Quebra de dependência das exportações in natura e retenção de margem
Para os produtores de grãos, a verticalização industrial promovida pelas usinas flex trouxe estabilidade comercial e atenuou a extrema dependência dos portos de escoamento. Na avaliação do conselheiro fiscal da Associação Brasileira dos Produtores de Milho e Sorgo (Abramilho), Luiz Otavio Tatim, a transformação local do cereal estabiliza os preços de balcão pagos ao agricultor e protege o mercado das oscilações severas de fretes.
“Em vez de exportarmos apenas a matéria-prima bruta, passamos a transformar o milho em combustível renovável e proteína animal dentro do próprio estado.

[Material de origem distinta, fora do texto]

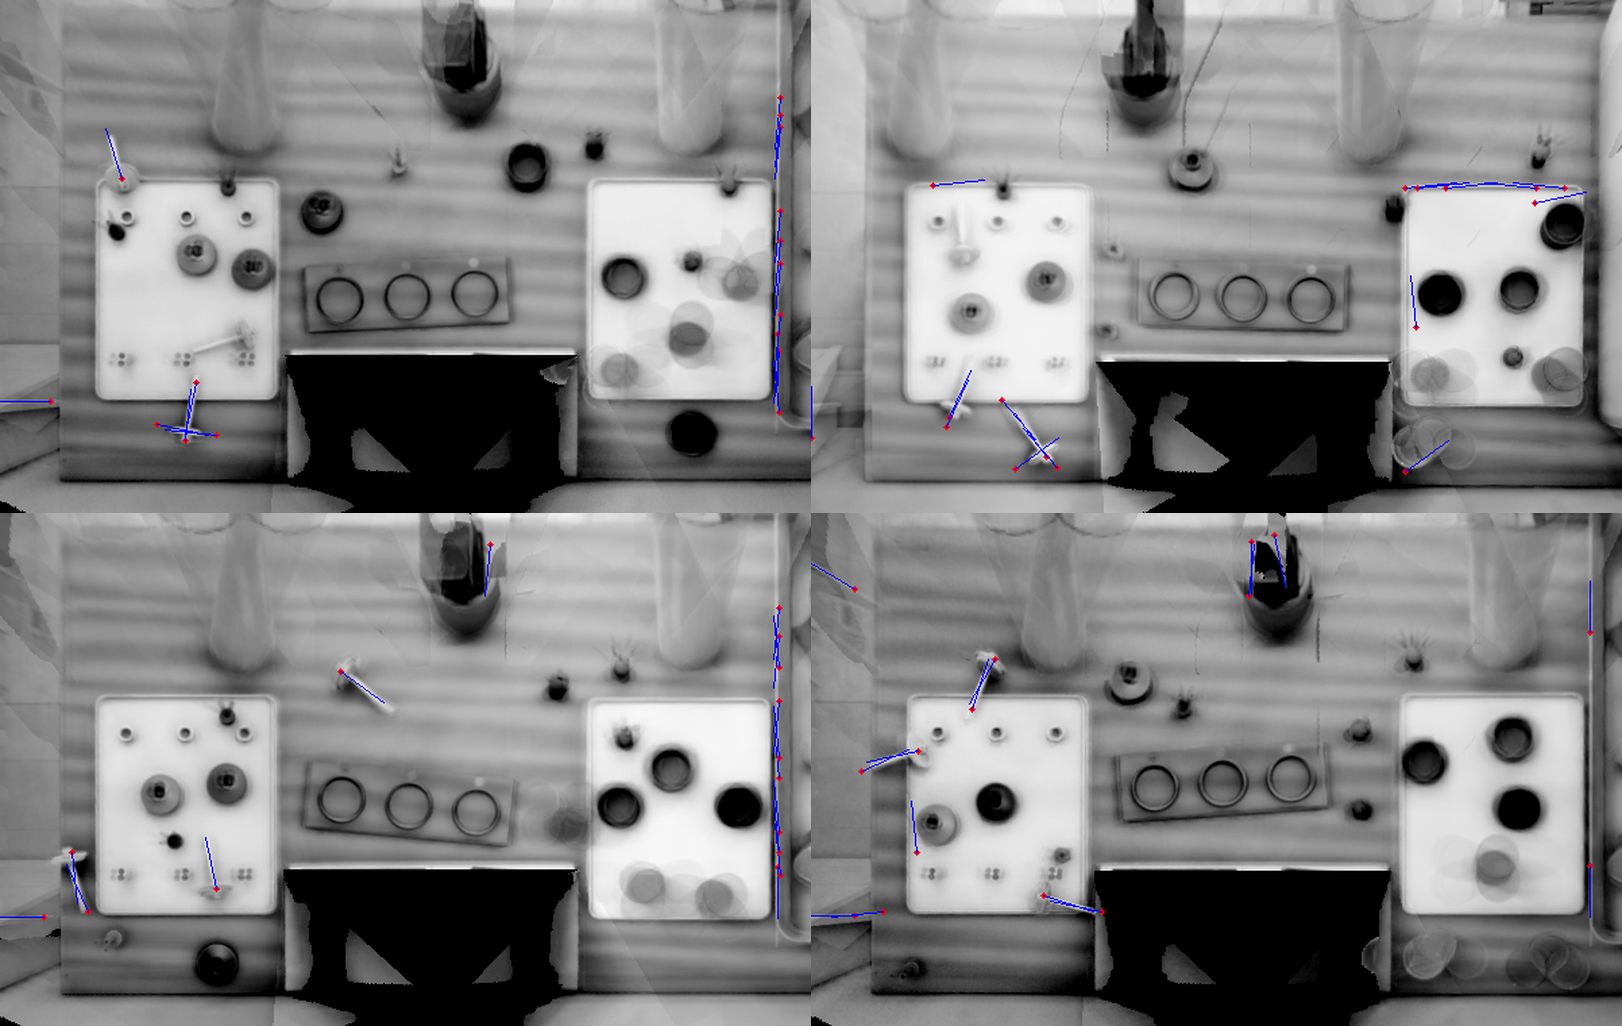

Isso retém a margem financeira na origem, atrai investimentos privados e gera empregos qualificados no interior do país, reduzindo o tráfego de insumos por longas distâncias”, avalia Tatim.
A sinergia entre lavoura, bioenergia e pecuária cria um ecossistema mais resiliente e anticíclico. Ao fornecer uma fonte de proteína concentrada e barata para os confinamentos do Centro-Oeste, o DDG acelera o giro da pecuária de corte, permitindo que Mato Grosso atue simultaneamente como o maior produtor de grãos e um dos principais polos de carne bovina do mundo, de forma complementar e ambientalmente sustentável.